В рисунках и текстах Опицина конфликт достигает болезненной обнаженности. Сопоставление словесного и изобразительного рядов открывает возможность для большего проникновения в потаенные пласты его психики. Этот клирик кажется более откровенным, нежели многие его предшественники и современники. Конечно, и в данном случае остается вопрос: не выдает ли он себя за кающегося грешника, сохраняя в невыговоренных тайниках своей души надежду на спасение? Но, собственно, в основе каждой исповеди теплится такая надежда.
Проблема, однако, не в этом. Главным мне представляется следующее: для осознания самого себя Опицин, вполне в традициях учености эпохи, нуждается в том, чтобы «экстериоризовать» собственное Я, спроецировать его на географическую карту, которая в силу этой операции немедленно превращается в символический образ его психического состояния, в «топографию» его души, в историю его болезни. Возможно, что диагноз исследователей верен, и в данном случае перед нами шизофреник, одержимый манией создания или упорядочения мира и страхом перед его разрушением. Однако для историка интересна не сама по себе душевная болезнь – интерес представляет ее культурно-историческое преломление.

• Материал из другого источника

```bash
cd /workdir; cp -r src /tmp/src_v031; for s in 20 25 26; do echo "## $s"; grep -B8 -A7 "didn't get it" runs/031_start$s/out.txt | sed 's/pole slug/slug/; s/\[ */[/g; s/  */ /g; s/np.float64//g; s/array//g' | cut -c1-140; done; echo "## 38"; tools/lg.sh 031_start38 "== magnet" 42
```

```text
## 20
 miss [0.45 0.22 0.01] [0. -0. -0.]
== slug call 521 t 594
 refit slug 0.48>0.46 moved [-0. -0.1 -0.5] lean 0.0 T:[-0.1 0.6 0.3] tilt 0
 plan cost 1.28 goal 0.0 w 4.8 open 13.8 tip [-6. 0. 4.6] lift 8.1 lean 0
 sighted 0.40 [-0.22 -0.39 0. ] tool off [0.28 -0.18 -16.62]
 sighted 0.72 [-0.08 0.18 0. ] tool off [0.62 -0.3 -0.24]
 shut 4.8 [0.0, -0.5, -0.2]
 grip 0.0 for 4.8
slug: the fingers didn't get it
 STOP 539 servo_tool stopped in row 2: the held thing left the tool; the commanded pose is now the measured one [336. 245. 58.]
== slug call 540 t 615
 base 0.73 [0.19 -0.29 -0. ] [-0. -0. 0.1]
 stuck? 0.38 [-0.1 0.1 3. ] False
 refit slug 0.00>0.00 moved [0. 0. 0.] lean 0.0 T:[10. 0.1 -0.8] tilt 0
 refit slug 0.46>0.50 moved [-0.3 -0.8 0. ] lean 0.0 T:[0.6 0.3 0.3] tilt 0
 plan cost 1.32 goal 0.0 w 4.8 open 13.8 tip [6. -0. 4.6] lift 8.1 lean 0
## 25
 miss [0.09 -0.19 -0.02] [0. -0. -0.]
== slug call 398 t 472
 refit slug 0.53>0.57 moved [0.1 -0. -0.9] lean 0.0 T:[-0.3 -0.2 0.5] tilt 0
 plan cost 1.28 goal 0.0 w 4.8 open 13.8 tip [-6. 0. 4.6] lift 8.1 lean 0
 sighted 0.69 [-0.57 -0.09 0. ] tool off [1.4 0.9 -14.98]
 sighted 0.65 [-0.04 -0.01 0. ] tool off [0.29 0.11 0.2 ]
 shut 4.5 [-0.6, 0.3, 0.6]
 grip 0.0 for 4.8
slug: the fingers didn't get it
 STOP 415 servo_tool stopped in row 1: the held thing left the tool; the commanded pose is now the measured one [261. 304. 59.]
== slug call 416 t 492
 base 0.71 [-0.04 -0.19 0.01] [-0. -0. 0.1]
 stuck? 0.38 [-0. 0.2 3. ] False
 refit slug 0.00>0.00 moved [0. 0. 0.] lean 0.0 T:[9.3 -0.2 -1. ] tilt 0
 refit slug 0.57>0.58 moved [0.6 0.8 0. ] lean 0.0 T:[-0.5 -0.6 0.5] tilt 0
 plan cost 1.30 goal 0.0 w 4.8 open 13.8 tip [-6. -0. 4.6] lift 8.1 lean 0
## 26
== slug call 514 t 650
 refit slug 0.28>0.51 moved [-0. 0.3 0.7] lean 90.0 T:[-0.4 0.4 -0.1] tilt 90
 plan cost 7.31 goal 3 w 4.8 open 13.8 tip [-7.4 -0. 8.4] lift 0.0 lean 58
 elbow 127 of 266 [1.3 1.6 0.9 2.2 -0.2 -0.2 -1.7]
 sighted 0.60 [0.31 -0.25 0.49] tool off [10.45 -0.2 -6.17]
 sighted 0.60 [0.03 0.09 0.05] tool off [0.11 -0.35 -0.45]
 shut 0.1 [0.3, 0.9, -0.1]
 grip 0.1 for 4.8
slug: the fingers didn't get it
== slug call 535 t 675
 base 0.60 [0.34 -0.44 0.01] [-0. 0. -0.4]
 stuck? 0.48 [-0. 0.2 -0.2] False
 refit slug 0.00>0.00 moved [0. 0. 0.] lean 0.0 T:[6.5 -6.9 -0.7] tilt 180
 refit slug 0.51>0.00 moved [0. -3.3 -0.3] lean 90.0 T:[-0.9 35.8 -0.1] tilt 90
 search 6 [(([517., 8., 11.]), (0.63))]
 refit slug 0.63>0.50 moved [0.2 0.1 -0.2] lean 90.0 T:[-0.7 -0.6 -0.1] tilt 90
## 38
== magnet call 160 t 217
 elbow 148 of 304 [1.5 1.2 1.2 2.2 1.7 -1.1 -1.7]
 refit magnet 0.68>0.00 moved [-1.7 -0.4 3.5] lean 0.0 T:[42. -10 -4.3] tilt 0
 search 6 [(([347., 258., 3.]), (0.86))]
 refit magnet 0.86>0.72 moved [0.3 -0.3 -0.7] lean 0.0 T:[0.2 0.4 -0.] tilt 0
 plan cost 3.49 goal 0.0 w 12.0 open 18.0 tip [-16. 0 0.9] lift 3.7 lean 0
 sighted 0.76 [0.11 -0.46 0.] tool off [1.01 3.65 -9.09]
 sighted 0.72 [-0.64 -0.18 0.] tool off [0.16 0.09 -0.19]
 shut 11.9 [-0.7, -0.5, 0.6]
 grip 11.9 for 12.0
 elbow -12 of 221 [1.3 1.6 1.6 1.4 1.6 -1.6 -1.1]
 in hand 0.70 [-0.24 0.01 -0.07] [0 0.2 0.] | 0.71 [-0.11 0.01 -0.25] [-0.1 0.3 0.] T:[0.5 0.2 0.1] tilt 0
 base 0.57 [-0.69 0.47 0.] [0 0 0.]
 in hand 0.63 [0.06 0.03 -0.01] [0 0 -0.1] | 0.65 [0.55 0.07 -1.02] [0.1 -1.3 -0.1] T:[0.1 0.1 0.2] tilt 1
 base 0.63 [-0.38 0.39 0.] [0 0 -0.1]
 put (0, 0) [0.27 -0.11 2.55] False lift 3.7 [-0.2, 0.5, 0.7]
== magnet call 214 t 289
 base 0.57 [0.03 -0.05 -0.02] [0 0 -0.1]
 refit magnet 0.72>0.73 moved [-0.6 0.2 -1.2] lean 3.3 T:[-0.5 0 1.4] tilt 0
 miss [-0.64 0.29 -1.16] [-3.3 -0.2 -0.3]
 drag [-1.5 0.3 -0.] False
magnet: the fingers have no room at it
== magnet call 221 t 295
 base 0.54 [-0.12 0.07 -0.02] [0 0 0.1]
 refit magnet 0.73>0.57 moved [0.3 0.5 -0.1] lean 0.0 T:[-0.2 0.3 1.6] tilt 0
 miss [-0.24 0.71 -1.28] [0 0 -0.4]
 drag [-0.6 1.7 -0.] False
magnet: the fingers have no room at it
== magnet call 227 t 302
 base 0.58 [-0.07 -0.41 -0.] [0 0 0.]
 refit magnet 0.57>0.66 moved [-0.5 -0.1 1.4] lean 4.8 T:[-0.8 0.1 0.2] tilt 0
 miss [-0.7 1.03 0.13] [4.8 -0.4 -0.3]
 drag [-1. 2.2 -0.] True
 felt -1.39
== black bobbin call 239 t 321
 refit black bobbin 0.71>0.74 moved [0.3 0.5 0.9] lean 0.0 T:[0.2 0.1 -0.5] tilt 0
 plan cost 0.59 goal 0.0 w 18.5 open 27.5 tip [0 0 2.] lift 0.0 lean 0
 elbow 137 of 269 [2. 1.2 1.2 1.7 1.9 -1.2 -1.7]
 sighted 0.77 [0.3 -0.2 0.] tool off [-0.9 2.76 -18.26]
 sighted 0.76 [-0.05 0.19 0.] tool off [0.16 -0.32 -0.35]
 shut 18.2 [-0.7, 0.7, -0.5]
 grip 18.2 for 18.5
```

Но и это еще не все. На одном из рисунков Опицина совмещены уже известная нам, но упрощенно-схематизированная символическая карта (шепчущиеся мужчина-Европа и женщина-Африка) с изображениями самого Опицина, Боэция и Философии. Уроженец Павии, Опицин видел в Боэции своего компатриота. Здесь же – цитаты из «Утешения Философией» (Consolatio Philosophiae) и надпись: «То, что случилось с Боэцием, произошло и с Опицином. Боэций удалился из Старого Рима в изгнание в Павию; ныне же, милостью Господа, он [Опицин] удалился из Павии в Новый Рим [= Авиньон]»[382]
. Мы возвращаемся на круги своя: подобно другим авторам Средневековья, которые создавали свои «исповеди», «апологии» и «автобиографии» из фрагментов чужих жизней – жизней античных героев и христианских святых, Опицин спешит уподобить себя архетипу, «примеру», авторитету – с тем, чтобы идентифицировать свое собственное Я. В его безумии действительно обнаруживается логика – логика средневековой личности, которая «собирала себя» по правилам, предписанным культурой того времени.Можно предположить, что личностное самоосознание в Средние века встречало существенные трудности и подчас осложнялось болезненными психологическими состояниями. Установки религии на смирение, раскаяние и искупление грехов, отрицательное отношение к самобытности индивида и осуждение ее как источника недопустимой гордыни вели к тому, что Я могло себя выражать преимущественно в парадоксальной форме самоотрицания и самоуничижения либо в форме собственного расширения на весь мир. Если и правомерно говорить о душевном расстройстве Опицина, то его источник я бы искал именно в этом разительном противоречии предельно повышенного самосознания и ощущения глубокой греховности. Личности трудно утвердиться в атмосфере подобного конфликта, и в тех случаях, когда она не раздавлена тяжестью религиозности и проистекающего отсюда чувства вины, она выявляет себя преимущественно в таких формах, которые ныне кажутся нам симптомами психопатологии.
Но к этому можно подойти и в более широком плане. Рассматривая проблемы «порядка» (ordo) и «отчуждения» (alienatio) человека, «отчуждения» в двояком смысле – от Бога и от земного мира, Герхард Ладнер отмечал существенное усложнение этого процесса, которое, по его мнению, обнаружилось как раз в XIV веке в отчуждении человека от человека[383]
. Разрыв традиционных органических связей принимал различные формы – от сомнений в существовании Бога, трансформации идеи странствия (peregrinatio), которая приводила к возникновению в рыцарском романе образа героя, утрачивающего связи с другими людьми, до распространения ересей и «охоты на ведьм». В контексте назревавшего социального и психологического кризиса казус Опицина воспринимается уже не просто как феномен душевного расстройства, но как симптом более глубокого процесса трансформации человеческой личности.Individuum est ineffabile
(несколько заключительных замечаний)
Наше странствие по тысячелетью средневекового Запада в поисках личности несколько затянулось. Что можно добавить к сказанному выше?
Мы двигались по этому тысячелетью преимущественно в хронологической последовательности (конечно, по необходимости временами ее нарушая). И это следование принципу диахронии никак не подтверждает традиционного тезиса, будто с течением времени признаки биографизма и индивидуализма все более «сгущаются». Напротив. Наиболее впечатляющее и глубокое проникновение в недра собственного Я мы наблюдаем в период перехода от Античности к Средневековью, ибо «Исповедь» Аврелия Августина воплощает такую степень личностного самоуглубления, какой, пожалуй, не достигали другие создатели автобиографий и исповедей на протяжении многих последующих столетий.